3. Pointwise Evaluation

[10] Figure 1 summarizes the modeled and observed precipitation mean values as well as the bias of the MMM for boreal winter and summer. The mean precipitation of the MMM cannot be compared directly with mean precipitation of GPCP since the former is an average of multiple realizations and the latter represents only one realization. However, the main features of the precipitation patterns are captured by the MMM but with errors in their amplitude and exact location. The Spearman rank correlation coefficients between the MMM and GPCP are highly significant, ρ = 0.9 in DJF and ρ = 0.89 in JJA. However, the bias of the MMM, expressed in percent compared to the mean values of GPCP, is in general large over both oceans and land. Reasons for that are probably a combination of model errors and observational uncertainties plus a contribution of internal variability. As a comparison, the bias of the CMAP data set with respect to the GPCP data set is nonnegligible and in some regions, on the same order of magnitude as the one of the MMM [Yin et al., 2004].

Figure 1.

(a) Mean precipitation (1979–2004) values during December to February (DJF) and June to August (JJA) in GPCP. (b) Mean precipitation values (1979–2004) during DJF and JJA for the MMM. (c) Bias of the MMM in percent compared to GPCP (1979–2004) during DJF and JJA. Grid points are stippled when GPCP lies outside 2 standard deviations of the CMIP3 models. (d) Bias of the MMM in percent compared to GPCP (1979–2004) during DJF and JJA. Grid points are stippled when the bias is larger than twice the internal variability estimated from those CMIP3 models that provided at least 4 ensemble members (see text).

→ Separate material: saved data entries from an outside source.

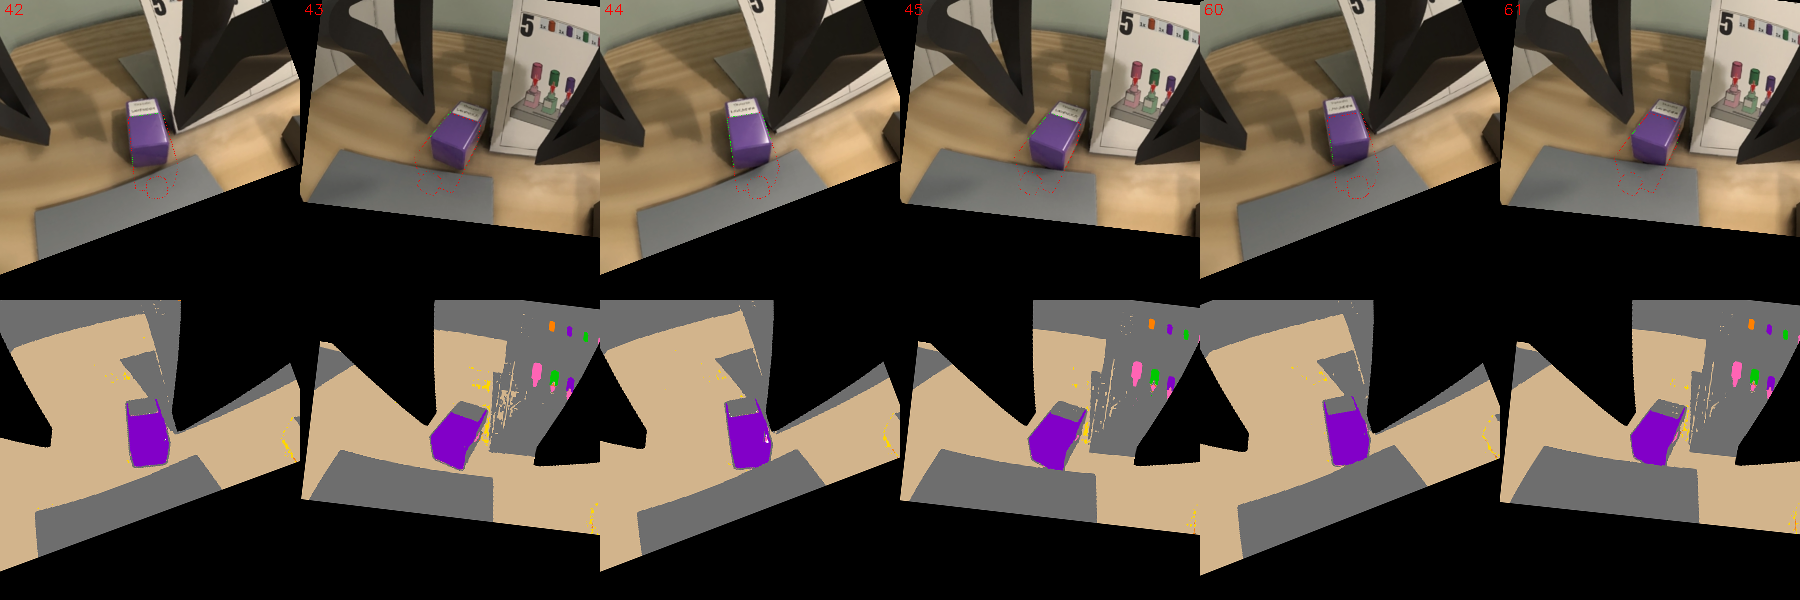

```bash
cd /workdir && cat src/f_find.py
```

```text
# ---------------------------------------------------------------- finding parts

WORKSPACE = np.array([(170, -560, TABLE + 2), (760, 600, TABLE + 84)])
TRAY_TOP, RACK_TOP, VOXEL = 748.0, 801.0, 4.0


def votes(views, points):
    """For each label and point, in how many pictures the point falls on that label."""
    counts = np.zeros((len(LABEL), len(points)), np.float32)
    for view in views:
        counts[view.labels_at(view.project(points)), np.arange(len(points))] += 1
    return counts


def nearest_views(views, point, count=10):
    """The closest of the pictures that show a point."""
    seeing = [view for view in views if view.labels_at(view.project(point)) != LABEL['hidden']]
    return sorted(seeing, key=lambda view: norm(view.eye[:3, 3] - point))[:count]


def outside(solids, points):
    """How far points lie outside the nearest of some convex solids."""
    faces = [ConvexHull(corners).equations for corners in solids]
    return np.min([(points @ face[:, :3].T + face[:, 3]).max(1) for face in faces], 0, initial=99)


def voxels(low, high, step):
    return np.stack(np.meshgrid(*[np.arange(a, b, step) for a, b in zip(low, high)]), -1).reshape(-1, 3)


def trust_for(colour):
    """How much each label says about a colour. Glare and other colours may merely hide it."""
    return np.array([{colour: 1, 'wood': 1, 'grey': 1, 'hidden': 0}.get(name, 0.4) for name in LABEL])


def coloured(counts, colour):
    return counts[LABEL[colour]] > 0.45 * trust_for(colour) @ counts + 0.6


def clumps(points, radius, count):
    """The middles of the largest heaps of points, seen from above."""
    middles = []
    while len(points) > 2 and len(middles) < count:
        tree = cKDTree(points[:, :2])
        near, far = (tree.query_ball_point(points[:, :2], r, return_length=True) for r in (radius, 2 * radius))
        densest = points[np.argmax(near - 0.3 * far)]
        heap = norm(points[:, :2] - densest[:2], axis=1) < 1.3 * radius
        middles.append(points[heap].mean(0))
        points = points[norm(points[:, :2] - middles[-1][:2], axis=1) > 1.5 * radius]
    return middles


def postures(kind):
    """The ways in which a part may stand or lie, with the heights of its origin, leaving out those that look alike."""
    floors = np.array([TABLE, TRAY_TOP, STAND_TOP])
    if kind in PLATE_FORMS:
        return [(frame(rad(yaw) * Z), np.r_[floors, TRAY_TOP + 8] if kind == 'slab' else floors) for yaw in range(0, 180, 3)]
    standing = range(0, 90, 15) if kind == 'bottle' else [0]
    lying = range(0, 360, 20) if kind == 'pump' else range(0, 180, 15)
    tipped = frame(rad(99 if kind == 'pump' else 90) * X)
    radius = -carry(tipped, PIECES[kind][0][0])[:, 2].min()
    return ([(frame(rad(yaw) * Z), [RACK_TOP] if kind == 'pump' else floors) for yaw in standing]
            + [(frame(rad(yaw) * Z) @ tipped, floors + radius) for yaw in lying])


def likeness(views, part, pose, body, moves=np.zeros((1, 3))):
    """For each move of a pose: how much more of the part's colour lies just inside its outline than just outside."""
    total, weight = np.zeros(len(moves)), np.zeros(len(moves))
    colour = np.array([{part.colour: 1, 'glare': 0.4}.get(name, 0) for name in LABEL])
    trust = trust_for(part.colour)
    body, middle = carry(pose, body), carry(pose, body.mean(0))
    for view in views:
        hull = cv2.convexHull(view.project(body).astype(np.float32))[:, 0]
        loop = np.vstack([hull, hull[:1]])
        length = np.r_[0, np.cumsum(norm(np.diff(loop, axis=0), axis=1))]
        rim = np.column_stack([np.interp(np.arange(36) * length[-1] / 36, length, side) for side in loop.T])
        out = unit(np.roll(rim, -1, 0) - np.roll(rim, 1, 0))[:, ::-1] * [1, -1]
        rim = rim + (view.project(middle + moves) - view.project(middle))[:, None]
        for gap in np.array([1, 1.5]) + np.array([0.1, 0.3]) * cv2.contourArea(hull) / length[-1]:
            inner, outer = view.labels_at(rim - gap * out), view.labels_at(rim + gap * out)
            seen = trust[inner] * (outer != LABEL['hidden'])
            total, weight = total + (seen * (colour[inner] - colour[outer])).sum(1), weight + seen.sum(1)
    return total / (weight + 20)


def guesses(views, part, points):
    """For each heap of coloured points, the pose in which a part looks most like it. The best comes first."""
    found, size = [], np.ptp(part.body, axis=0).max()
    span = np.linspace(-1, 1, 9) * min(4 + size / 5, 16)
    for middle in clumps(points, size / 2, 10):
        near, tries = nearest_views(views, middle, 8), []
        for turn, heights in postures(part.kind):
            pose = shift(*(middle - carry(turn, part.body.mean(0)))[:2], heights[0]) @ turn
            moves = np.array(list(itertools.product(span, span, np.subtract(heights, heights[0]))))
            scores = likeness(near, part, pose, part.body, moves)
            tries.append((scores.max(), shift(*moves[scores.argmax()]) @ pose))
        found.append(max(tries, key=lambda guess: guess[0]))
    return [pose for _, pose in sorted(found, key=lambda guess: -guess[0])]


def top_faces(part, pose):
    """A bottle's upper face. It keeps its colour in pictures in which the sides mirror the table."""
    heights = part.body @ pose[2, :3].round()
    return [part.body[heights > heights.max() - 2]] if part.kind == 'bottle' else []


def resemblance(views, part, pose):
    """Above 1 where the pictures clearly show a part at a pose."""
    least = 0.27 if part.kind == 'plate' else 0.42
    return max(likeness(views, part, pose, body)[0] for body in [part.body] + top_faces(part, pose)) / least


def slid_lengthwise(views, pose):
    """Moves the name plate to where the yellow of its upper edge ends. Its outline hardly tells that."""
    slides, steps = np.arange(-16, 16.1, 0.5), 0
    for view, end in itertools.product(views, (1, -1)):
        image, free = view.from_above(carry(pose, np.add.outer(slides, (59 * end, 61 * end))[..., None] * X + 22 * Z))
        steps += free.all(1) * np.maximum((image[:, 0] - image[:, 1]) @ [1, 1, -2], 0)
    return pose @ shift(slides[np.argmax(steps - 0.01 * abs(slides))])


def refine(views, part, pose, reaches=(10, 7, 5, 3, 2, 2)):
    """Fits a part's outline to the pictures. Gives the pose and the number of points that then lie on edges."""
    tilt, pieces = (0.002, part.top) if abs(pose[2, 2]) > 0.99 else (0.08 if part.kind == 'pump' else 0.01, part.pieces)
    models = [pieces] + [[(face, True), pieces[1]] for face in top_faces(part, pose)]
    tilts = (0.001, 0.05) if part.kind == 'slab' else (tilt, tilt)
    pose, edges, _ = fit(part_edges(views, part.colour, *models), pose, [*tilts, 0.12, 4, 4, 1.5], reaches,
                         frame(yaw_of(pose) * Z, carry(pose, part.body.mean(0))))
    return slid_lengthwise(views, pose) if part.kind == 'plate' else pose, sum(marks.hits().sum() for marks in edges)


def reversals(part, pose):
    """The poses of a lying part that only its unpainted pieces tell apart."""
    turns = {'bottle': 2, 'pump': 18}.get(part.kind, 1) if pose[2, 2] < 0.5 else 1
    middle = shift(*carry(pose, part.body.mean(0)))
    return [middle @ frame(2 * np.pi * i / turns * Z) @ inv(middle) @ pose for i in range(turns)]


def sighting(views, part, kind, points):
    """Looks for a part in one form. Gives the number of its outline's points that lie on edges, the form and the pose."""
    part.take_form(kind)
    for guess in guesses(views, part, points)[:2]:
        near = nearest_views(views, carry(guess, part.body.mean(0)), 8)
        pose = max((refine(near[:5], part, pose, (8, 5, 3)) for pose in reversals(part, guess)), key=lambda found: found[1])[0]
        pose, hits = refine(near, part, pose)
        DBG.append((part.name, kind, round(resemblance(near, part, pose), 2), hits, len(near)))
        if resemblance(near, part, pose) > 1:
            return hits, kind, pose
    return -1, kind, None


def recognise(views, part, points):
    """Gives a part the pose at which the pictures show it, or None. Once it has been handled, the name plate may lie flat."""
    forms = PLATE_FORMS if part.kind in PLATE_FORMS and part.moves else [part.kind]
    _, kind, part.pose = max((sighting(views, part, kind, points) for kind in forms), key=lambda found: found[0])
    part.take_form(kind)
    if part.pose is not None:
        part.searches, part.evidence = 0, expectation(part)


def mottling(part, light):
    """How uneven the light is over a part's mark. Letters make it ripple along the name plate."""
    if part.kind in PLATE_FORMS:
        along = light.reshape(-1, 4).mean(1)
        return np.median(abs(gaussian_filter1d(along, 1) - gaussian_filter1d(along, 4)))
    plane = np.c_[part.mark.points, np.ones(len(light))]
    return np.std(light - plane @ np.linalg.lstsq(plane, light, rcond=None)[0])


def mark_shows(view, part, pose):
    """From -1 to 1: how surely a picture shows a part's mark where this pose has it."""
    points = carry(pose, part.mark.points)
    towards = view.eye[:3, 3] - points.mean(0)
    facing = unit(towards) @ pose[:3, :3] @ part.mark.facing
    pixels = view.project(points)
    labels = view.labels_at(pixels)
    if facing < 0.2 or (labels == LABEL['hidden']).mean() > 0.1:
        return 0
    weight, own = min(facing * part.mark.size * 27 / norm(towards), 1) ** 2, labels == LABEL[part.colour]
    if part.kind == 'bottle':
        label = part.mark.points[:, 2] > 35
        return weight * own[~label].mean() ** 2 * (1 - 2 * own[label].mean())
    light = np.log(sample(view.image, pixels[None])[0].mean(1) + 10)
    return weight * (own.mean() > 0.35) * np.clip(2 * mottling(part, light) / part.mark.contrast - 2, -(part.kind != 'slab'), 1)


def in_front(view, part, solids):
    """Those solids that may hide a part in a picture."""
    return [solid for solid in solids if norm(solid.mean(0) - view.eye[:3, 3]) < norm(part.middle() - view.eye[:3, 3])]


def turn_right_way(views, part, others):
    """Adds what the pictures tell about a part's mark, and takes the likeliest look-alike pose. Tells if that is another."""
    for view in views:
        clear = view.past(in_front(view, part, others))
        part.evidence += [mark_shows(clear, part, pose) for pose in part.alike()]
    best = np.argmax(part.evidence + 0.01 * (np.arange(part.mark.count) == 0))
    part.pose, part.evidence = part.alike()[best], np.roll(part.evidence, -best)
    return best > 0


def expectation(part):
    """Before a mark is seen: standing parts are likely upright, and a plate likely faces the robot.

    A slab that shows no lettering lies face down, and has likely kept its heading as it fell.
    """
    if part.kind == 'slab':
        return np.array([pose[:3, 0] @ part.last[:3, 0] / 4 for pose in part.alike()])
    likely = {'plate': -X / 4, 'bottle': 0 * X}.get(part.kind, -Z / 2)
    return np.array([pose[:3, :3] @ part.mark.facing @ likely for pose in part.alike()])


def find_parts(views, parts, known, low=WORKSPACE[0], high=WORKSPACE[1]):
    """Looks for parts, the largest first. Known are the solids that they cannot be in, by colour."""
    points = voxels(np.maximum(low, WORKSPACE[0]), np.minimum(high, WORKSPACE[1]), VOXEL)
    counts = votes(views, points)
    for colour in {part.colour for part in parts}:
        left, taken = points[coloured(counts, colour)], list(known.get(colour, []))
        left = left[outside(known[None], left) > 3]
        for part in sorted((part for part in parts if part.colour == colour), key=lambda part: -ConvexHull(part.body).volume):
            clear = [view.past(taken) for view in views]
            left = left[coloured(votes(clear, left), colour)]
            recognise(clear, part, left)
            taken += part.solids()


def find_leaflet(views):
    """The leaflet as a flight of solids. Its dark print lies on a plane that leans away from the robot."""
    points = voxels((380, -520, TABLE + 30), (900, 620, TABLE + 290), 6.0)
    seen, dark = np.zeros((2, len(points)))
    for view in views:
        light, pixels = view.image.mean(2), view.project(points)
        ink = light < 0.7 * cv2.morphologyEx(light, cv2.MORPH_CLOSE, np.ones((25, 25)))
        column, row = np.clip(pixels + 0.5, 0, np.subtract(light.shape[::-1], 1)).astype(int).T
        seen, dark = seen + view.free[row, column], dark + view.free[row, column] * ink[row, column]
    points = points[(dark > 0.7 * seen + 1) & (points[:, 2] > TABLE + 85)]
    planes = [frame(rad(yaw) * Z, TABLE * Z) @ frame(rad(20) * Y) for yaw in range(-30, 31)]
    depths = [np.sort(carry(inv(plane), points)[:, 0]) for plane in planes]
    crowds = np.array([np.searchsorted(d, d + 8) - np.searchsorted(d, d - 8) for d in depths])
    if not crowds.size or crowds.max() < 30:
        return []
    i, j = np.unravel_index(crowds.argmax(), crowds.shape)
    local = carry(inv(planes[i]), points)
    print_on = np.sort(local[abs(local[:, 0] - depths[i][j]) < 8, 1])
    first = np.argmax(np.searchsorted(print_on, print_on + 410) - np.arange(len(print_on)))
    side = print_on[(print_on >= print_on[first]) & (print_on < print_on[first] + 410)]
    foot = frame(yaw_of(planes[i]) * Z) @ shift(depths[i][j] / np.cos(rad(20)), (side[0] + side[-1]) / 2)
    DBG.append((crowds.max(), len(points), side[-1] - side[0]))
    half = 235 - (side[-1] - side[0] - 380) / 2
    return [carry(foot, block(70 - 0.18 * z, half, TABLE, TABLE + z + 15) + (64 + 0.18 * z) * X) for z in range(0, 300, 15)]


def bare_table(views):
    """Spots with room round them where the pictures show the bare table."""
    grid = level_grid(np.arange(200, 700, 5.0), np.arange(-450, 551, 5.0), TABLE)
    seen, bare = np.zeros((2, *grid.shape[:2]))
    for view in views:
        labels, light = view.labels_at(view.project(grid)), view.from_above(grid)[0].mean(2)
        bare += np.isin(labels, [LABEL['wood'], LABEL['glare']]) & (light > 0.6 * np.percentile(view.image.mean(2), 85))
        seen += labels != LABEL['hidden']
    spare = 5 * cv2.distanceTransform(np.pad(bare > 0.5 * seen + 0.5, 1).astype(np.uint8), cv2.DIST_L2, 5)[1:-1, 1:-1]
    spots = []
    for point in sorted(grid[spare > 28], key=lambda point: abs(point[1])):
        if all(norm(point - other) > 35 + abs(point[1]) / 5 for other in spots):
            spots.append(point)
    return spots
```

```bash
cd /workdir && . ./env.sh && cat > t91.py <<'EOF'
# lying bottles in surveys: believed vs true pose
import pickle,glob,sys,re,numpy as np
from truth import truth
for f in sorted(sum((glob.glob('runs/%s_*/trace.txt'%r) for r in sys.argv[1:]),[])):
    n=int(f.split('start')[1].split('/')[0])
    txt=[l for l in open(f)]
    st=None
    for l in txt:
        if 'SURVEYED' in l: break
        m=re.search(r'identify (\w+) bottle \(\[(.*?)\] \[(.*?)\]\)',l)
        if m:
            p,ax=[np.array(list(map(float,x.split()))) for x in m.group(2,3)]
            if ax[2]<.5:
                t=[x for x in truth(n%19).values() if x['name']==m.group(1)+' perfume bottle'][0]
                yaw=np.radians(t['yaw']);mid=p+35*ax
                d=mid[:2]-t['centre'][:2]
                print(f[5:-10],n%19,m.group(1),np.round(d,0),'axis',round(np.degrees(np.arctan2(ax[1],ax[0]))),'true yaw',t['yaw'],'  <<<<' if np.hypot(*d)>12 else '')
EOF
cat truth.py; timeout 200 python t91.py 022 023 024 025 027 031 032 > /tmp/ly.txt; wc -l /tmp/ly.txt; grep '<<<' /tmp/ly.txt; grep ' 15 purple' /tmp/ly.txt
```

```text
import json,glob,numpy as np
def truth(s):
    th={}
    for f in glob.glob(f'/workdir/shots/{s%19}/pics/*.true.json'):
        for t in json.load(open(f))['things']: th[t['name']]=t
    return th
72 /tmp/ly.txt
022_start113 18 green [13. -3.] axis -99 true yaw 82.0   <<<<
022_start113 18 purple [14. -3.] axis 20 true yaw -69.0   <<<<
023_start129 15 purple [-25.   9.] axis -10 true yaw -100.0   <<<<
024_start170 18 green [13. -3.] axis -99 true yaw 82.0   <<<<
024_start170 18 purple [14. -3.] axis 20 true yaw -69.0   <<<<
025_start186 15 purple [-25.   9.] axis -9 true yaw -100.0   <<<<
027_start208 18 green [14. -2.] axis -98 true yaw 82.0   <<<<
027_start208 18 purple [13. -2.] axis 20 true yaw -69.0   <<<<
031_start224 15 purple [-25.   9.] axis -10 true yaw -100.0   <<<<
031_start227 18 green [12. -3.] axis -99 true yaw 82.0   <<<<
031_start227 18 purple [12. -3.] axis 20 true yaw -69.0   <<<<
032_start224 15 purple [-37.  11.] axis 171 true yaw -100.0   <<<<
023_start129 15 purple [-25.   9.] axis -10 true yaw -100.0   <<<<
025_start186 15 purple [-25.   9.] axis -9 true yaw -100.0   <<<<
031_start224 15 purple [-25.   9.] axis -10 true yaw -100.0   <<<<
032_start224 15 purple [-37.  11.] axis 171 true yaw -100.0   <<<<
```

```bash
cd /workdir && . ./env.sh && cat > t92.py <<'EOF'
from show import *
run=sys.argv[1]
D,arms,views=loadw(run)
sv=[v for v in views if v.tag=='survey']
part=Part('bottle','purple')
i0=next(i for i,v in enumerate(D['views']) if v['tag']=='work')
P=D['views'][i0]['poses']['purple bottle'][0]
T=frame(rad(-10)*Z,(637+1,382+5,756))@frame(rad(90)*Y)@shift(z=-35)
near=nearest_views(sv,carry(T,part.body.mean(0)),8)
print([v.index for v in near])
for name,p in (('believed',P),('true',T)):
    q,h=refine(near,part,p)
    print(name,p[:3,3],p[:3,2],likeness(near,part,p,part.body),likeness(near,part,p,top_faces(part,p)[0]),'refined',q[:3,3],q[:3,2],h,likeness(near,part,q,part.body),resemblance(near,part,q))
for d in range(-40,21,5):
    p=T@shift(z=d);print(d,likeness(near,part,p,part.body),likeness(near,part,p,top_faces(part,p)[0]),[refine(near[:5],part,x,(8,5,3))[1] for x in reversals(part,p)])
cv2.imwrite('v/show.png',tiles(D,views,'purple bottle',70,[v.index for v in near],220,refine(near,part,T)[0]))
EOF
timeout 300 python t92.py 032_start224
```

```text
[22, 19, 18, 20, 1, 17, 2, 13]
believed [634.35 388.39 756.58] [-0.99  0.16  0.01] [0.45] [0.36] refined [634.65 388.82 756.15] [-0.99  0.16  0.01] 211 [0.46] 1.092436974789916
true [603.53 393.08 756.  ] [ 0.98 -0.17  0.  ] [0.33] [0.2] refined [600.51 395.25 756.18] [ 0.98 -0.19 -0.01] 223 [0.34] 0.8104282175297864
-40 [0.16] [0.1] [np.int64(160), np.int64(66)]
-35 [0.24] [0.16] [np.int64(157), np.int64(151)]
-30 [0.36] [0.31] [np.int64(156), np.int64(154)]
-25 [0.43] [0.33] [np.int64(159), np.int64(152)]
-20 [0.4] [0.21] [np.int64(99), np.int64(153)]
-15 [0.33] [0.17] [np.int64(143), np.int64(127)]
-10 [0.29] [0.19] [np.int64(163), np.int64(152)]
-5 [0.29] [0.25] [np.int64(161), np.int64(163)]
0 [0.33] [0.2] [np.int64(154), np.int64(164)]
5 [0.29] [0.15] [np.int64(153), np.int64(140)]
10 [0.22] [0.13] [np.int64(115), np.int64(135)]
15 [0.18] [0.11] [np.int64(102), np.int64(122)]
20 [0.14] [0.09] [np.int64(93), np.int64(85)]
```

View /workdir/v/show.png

[11] The biases are shown twice on the third and fourth rows of Figure 1, each time with a different criterion for stippling. In the third row of Figure 1, grid points are stippled where the observations lie outside ±2 standard deviations of the 24 CMIP3 models (“Bias stippling 1”). For those grid points, the biases are larger than one would expect given the internal variability of the models and their structural differences. The stippled area is 6.1% of the globe in DJF and 6.7% in JJA, which is only slightly more than what one would expect to occur by chance with the criteria of 2 standard deviations. This outcome tends to indicate that the observations are indistinguishable from the models (see discussion in section 6.2) given the large model errors. The criterion for stippling in the fourth row of Figure 1 is defined from an estimate of the internal variability of the models for the period 1979–2004. The CMIP3 models that have more than 4 ensemble members (i.e., CGCM3.1(T47), CCSM3, ECHAM5/MPI-OM, MRI-CGCM2.3.2 and PCM) are selected, and for each of these models, the standard deviation of their ensemble members is calculated. Then the average of these standard deviations is used as a measure of internal variability. Grid points are stippled where the absolute value of the bias is at least twice as large as this average standard deviation (“Bias stippling 2”). The fact that 72.5% in DJF and 82.6% in JJA of the whole globe is stippled according to this criterion implies that the observations are inconsistent in many areas with respect to the modeled range of natural internal variability, either because of observational errors, model errors or because the models underestimate internal variability.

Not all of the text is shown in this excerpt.